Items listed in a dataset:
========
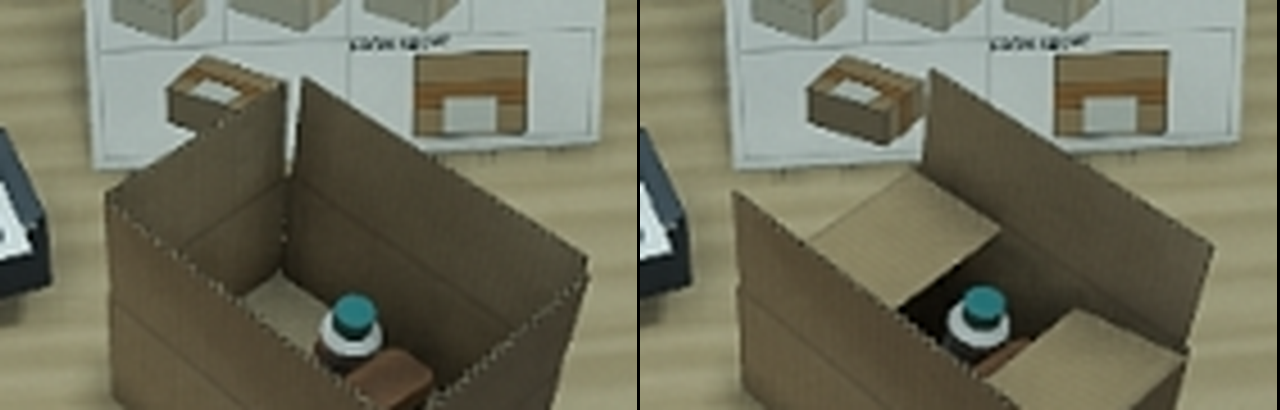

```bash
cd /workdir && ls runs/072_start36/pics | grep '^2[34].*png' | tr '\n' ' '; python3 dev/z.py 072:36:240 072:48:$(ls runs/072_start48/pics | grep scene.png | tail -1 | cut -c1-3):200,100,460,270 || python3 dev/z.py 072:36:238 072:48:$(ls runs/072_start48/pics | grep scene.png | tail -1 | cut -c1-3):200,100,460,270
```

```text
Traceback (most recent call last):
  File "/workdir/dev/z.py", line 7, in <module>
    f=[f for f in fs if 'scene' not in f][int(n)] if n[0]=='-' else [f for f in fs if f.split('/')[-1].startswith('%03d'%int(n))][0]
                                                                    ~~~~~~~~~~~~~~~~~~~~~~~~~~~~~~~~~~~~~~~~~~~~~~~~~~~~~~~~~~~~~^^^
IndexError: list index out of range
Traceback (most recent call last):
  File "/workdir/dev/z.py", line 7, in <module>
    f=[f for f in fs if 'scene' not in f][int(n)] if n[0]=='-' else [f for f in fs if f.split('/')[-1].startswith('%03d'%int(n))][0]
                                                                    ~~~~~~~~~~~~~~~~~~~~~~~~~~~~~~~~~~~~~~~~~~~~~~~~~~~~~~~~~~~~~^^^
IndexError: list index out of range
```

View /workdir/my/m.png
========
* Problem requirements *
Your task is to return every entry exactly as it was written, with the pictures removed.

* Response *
```bash
cd /workdir && ls runs/072_start36/pics | grep '^2[34].*png' | tr '\n' ' '; python3 dev/z.py 072:36:240 072:48:$(ls runs/072_start48/pics | grep scene.png | tail -1 | cut -c1-3):200,100,460,270 || python3 dev/z.py 072:36:238 072:48:$(ls runs/072_start48/pics | grep scene.png | tail -1 | cut -c1-3):200,100,460,270
```

```text
Traceback (most recent call last):
  File "/workdir/dev/z.py", line 7, in <module>
    f=[f for f in fs if 'scene' not in f][int(n)] if n[0]=='-' else [f for f in fs if f.split('/')[-1].startswith('%03d'%int(n))][0]
                                                                    ~~~~~~~~~~~~~~~~~~~~~~~~~~~~~~~~~~~~~~~~~~~~~~~~~~~~~~~~~~~~~^^^
IndexError: list index out of range
Traceback (most recent call last):
  File "/workdir/dev/z.py", line 7, in <module>
    f=[f for f in fs if 'scene' not in f][int(n)] if n[0]=='-' else [f for f in fs if f.split('/')[-1].startswith('%03d'%int(n))][0]
                                                                    ~~~~~~~~~~~~~~~~~~~~~~~~~~~~~~~~~~~~~~~~~~~~~~~~~~~~~~~~~~~~~^^^
IndexError: list index out of range
```

View /workdir/my/m.png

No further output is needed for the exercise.